1. How does the magnetic field density from a magnetic object's surface affect its strength?

The magnetic field density from a magnetic object's surface is directly related to its strength. The higher the density, the stronger the magnetic field will be. This is because the density represents the concentration of magnetic field lines, which are responsible for the object's magnetic force.

2. Can the magnetic field density be extended beyond the surface of a magnetic object?

Yes, the magnetic field density can extend beyond the surface of a magnetic object. This is known as the magnetic field's "far field" and can be measured at a distance from the object. However, the density will decrease as you move further away from the surface.

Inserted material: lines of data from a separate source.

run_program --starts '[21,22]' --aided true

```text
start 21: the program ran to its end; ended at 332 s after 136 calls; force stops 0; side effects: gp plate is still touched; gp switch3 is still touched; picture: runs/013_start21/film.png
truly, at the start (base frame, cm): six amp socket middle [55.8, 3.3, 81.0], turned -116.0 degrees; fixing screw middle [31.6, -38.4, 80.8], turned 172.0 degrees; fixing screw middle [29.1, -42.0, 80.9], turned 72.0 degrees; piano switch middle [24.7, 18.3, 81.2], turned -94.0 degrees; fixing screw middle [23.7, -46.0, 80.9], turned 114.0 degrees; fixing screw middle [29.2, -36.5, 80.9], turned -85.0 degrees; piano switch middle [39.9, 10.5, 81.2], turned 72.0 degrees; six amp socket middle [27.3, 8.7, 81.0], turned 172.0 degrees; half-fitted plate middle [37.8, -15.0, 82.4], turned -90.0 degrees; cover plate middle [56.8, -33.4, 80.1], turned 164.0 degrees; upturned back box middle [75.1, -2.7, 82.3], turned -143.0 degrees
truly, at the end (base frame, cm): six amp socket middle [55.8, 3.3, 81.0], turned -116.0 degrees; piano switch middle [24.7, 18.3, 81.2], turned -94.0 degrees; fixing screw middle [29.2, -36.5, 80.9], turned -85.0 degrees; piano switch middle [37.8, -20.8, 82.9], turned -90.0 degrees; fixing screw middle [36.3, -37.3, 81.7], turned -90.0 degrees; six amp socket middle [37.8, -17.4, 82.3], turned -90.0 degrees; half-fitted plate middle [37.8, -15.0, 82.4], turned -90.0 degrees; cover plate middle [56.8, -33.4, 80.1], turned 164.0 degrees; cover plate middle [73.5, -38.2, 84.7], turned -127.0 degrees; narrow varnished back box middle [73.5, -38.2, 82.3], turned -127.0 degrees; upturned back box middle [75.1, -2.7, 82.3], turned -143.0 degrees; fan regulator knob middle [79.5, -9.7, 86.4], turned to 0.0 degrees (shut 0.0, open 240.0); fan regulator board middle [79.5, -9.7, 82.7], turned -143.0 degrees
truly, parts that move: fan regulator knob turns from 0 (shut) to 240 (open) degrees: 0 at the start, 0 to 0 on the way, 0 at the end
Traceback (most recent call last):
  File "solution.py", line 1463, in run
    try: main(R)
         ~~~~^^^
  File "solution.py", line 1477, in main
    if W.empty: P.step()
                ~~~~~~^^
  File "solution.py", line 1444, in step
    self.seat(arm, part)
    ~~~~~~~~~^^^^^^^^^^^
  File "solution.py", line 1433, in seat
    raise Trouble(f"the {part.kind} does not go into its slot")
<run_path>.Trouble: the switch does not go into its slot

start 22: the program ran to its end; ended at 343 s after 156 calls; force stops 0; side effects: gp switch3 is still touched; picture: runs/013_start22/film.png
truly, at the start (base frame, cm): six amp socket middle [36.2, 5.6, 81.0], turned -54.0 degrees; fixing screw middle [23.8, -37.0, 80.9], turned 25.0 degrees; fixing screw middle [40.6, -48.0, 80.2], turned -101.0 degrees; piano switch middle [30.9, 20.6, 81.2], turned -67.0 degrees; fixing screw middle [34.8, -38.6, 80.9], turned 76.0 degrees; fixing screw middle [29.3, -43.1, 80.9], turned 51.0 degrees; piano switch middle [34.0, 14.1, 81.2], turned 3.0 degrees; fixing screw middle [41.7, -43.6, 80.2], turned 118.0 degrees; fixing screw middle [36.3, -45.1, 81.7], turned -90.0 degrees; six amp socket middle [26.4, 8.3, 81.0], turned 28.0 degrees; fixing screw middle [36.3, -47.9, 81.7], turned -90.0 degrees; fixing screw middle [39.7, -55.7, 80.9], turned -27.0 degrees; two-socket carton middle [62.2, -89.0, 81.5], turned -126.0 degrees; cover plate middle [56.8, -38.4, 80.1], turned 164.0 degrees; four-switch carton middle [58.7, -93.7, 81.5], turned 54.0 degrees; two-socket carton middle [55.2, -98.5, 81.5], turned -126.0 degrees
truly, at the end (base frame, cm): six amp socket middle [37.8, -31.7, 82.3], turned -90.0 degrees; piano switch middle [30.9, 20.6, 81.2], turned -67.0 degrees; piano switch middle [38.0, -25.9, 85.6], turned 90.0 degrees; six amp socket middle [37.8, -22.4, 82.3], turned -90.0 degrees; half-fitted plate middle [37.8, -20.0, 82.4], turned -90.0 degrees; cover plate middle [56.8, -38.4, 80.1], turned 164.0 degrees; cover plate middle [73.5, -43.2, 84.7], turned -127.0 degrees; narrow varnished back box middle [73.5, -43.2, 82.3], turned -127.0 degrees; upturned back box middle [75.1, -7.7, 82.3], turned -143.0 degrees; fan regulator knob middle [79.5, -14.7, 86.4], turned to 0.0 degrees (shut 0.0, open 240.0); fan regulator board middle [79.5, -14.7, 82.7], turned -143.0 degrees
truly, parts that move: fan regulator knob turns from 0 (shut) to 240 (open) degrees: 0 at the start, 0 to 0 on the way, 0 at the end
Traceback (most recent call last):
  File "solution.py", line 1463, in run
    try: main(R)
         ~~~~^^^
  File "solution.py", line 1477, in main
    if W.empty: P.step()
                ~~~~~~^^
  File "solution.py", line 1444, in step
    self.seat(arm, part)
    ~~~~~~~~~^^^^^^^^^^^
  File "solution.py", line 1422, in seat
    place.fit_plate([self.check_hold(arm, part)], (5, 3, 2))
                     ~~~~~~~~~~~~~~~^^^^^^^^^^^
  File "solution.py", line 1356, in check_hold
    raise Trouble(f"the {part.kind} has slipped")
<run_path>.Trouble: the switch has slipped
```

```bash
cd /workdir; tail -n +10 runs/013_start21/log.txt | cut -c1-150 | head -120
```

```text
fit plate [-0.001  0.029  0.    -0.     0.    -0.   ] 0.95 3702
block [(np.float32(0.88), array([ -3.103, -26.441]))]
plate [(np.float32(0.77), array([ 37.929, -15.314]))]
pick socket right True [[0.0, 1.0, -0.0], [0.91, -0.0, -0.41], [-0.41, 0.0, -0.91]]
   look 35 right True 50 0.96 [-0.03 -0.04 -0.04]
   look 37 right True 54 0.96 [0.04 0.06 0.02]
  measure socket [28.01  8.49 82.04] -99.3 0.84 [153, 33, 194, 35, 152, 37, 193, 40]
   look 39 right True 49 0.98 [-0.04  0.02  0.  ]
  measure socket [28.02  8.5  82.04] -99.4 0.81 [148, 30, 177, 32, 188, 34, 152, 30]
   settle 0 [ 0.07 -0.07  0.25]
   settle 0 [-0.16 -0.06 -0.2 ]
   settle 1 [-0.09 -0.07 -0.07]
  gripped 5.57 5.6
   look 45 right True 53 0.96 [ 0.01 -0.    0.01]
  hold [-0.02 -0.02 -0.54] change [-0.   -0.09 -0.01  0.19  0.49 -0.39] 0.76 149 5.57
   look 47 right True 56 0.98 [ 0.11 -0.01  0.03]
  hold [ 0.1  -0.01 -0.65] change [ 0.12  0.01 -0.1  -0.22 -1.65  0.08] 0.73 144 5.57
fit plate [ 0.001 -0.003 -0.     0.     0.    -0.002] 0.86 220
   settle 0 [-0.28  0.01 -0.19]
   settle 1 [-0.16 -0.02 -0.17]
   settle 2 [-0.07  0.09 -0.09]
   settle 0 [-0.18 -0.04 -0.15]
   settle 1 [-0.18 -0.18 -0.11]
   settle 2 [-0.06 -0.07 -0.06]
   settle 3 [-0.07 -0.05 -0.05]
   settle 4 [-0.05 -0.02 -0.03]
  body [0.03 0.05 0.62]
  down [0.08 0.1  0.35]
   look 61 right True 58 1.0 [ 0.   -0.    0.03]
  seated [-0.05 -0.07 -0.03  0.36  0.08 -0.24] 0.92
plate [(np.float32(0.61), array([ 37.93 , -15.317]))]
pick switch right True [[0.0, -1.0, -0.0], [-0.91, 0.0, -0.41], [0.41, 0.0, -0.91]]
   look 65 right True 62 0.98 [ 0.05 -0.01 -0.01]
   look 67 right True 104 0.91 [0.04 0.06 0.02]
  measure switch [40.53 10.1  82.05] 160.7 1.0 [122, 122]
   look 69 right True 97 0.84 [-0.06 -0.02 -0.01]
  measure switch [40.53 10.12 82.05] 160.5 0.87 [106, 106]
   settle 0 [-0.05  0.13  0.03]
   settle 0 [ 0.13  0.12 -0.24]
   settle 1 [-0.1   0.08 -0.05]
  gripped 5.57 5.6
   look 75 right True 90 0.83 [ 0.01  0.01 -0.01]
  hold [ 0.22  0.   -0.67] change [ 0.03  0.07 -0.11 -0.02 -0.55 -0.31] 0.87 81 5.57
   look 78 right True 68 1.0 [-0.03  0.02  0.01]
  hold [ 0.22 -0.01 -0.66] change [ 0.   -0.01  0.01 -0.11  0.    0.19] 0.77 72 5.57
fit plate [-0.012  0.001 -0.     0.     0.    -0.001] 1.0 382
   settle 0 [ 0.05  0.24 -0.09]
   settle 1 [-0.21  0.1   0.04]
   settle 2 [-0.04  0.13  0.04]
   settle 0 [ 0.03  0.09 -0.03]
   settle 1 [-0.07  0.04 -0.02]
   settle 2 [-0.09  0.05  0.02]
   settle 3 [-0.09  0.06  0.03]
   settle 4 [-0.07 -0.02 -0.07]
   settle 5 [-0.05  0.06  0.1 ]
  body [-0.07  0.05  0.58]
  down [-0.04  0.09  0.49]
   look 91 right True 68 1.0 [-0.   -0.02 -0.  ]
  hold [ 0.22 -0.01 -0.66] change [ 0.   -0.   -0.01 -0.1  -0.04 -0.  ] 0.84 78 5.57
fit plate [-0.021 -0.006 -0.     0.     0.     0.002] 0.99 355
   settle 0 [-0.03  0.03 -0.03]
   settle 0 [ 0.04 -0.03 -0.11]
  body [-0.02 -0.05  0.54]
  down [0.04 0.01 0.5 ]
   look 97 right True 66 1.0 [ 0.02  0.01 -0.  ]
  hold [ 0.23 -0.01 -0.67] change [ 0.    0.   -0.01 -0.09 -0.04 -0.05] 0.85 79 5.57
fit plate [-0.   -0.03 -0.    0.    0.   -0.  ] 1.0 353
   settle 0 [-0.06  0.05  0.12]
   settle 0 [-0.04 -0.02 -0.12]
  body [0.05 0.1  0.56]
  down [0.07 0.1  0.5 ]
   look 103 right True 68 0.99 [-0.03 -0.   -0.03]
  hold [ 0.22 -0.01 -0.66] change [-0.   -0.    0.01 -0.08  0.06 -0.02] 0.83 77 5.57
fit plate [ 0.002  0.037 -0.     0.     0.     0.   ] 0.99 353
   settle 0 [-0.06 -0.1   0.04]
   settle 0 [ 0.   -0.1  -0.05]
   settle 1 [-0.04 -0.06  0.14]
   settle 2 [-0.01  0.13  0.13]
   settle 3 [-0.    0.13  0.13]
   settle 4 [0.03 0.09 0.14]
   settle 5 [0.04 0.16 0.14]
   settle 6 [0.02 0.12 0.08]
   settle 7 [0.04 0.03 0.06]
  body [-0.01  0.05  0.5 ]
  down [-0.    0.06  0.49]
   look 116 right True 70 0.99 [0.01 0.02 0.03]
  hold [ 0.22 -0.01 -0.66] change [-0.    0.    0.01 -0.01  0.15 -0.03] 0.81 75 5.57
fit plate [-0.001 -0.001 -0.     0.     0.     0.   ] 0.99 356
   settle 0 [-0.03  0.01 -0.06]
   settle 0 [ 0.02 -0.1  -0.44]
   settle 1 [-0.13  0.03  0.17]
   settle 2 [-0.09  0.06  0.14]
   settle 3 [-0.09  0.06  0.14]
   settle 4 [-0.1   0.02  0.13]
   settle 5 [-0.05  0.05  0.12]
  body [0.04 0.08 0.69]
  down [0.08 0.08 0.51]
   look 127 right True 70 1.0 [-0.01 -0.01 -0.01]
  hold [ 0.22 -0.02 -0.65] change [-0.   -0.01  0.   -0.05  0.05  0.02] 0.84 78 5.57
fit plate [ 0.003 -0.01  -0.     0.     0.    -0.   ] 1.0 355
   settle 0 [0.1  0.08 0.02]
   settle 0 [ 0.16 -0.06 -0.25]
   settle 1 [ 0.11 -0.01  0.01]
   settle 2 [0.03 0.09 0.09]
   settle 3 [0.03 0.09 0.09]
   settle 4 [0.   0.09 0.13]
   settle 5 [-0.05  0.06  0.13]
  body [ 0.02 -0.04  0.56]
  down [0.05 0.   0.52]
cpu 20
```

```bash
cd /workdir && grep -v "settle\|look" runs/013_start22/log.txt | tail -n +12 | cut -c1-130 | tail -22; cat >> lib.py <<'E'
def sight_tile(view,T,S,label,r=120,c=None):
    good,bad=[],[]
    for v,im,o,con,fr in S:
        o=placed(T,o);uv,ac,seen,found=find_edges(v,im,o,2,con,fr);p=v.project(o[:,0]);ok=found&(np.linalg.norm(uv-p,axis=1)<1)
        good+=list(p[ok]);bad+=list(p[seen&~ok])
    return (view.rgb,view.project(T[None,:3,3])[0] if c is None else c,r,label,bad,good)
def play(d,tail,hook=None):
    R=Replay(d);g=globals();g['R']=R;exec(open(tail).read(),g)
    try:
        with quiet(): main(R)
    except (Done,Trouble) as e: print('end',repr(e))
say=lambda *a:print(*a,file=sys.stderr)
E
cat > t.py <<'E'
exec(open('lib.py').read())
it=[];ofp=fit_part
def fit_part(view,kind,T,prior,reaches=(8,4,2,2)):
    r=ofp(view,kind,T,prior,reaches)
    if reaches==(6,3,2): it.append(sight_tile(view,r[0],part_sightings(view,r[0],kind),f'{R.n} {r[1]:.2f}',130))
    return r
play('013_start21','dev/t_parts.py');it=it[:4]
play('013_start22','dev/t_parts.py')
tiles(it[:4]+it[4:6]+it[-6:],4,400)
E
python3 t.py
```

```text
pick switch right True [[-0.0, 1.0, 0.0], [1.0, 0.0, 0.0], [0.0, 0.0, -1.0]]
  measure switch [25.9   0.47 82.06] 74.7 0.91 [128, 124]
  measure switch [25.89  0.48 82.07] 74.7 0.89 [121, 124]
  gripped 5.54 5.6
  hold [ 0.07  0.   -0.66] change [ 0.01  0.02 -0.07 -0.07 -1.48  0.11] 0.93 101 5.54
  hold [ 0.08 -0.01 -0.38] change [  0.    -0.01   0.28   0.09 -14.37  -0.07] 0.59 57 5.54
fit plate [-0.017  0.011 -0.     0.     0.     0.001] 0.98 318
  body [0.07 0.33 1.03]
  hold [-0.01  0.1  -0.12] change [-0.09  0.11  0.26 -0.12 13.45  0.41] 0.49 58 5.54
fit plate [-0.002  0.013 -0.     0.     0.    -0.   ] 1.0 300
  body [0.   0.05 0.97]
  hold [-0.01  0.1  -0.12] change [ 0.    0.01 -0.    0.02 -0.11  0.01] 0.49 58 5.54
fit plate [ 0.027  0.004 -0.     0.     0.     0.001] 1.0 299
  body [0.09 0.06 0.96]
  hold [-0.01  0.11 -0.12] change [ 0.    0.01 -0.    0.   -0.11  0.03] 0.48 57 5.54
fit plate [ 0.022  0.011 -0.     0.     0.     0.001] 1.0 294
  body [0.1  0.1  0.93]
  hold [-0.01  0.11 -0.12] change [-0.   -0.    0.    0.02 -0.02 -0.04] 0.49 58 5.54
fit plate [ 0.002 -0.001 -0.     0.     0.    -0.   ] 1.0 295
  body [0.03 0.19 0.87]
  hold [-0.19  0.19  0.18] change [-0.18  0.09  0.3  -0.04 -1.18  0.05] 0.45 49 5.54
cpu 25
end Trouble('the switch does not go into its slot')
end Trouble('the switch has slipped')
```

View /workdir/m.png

3. How can we extend the magnetic field density from a magnetic object's surface?

There are a few ways to extend the magnetic field density from a magnetic object's surface. One way is to increase the strength of the magnetic object by adding more magnetic material. Another way is to shape the object into a specific design, such as a horseshoe magnet, to concentrate the magnetic field lines in a particular direction.

4. What factors can affect the extension of magnetic field density from a magnetic object's surface?

The extension of magnetic field density from a magnetic object's surface can be affected by several factors, including the strength of the magnet, the shape and size of the object, and the distance from the object's surface. Additionally, external factors such as the presence of other magnetic objects or materials can also influence the extension of the magnetic field density.

5. How does the extension of magnetic field density from a magnetic object's surface impact its applications?

The extension of magnetic field density from a magnetic object's surface is crucial for its applications. For example, in motors and generators, a strong and extended magnetic field density is necessary to produce the desired amount of electrical energy. In magnetic levitation, the extension of the magnetic field density is essential for creating a stable repulsive force between the magnet and the surface it is levitating on. Therefore, understanding and controlling the extension of magnetic field density is crucial for optimizing the performance of magnetic objects in various applications.